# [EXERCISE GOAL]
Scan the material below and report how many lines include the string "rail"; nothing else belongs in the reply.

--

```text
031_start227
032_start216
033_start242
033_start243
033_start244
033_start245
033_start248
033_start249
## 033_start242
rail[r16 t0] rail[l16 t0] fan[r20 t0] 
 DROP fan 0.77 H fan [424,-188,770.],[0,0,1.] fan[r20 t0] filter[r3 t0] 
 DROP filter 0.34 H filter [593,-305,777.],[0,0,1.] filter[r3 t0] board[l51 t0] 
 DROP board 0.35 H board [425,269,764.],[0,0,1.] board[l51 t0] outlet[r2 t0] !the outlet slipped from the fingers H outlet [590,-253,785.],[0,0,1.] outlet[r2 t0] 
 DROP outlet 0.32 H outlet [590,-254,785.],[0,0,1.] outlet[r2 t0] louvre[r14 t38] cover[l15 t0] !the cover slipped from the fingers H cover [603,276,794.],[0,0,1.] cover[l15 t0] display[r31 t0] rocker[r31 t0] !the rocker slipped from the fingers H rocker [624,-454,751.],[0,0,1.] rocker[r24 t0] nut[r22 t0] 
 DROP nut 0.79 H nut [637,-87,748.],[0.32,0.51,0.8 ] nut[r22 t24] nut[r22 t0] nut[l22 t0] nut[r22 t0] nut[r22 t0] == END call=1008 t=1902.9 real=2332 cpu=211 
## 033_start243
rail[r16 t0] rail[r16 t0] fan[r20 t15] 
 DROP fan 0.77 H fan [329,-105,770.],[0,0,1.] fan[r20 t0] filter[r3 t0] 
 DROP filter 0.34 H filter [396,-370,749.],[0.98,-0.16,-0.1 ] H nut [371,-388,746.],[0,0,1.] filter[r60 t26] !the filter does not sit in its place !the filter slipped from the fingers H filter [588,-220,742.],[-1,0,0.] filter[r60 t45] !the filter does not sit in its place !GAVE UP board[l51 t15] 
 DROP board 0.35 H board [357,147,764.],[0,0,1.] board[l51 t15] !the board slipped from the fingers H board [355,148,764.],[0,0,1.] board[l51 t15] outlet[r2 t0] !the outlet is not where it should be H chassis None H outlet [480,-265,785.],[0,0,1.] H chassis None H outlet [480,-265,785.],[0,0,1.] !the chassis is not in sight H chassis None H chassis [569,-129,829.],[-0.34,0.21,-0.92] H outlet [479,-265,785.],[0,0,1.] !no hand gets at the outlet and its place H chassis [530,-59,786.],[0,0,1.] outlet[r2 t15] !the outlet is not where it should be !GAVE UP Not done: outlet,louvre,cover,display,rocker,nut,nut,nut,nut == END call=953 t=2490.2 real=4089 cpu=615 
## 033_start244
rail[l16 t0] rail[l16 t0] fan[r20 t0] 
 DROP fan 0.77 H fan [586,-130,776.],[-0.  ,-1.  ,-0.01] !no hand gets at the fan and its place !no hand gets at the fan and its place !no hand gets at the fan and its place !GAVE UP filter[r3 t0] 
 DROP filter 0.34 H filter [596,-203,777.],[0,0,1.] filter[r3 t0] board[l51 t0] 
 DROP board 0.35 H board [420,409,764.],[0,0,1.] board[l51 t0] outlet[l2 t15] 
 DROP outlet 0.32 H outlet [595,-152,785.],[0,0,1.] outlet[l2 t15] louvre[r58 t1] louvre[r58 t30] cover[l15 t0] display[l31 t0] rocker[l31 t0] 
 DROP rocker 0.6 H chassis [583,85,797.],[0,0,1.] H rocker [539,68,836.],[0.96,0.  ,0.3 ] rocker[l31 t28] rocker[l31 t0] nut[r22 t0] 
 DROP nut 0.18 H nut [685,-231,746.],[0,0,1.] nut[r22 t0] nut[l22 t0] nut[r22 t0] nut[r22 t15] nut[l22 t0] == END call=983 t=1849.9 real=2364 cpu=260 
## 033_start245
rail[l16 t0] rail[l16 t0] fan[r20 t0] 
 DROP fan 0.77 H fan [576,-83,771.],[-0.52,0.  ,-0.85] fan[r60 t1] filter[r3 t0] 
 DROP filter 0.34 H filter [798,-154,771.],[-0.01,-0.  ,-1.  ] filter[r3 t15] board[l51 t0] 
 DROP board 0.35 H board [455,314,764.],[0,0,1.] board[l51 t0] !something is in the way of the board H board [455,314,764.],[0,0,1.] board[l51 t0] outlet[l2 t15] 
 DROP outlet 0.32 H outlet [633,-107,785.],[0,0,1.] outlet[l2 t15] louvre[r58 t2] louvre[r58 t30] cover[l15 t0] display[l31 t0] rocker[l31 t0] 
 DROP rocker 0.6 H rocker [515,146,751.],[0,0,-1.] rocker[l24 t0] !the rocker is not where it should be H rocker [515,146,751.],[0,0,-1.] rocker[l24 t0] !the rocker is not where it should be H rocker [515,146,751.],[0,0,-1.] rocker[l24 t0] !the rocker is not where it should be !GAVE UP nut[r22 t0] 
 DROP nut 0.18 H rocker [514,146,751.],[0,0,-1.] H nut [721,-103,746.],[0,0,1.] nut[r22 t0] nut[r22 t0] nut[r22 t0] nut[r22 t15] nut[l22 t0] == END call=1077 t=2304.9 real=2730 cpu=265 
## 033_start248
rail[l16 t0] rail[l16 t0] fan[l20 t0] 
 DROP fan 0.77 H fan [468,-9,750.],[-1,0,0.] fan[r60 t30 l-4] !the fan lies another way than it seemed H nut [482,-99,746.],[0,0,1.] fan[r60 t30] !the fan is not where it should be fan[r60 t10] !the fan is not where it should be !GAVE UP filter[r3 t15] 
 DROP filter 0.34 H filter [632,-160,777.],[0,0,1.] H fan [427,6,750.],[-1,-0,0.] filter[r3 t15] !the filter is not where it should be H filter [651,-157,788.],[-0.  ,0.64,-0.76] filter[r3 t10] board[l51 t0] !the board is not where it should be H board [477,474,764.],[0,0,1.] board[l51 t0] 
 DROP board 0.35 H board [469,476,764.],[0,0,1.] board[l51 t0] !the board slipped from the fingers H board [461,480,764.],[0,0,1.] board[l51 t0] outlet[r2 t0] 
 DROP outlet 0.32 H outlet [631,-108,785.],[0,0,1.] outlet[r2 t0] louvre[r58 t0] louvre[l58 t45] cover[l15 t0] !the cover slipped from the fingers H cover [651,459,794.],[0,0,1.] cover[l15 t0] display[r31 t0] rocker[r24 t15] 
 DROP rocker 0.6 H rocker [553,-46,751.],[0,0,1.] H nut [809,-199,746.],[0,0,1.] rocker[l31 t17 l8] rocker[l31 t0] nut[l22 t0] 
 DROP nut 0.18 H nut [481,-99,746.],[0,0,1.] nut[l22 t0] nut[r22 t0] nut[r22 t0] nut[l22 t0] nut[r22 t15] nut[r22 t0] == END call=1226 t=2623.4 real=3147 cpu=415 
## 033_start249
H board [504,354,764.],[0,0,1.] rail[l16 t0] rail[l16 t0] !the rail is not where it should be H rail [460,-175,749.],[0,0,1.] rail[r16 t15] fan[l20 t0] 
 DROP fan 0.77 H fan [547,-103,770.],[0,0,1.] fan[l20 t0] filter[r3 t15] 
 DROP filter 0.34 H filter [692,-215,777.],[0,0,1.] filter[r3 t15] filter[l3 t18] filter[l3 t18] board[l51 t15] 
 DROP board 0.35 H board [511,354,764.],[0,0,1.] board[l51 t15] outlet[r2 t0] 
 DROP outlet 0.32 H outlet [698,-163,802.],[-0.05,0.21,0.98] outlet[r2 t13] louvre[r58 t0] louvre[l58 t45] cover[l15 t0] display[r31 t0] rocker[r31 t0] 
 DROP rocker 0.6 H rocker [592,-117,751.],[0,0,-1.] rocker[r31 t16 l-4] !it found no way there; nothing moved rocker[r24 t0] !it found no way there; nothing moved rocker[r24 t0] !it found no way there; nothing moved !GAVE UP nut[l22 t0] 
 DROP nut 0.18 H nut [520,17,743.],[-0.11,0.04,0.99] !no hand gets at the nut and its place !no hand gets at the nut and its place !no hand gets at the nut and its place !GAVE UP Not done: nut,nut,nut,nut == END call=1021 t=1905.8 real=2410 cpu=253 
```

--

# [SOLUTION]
6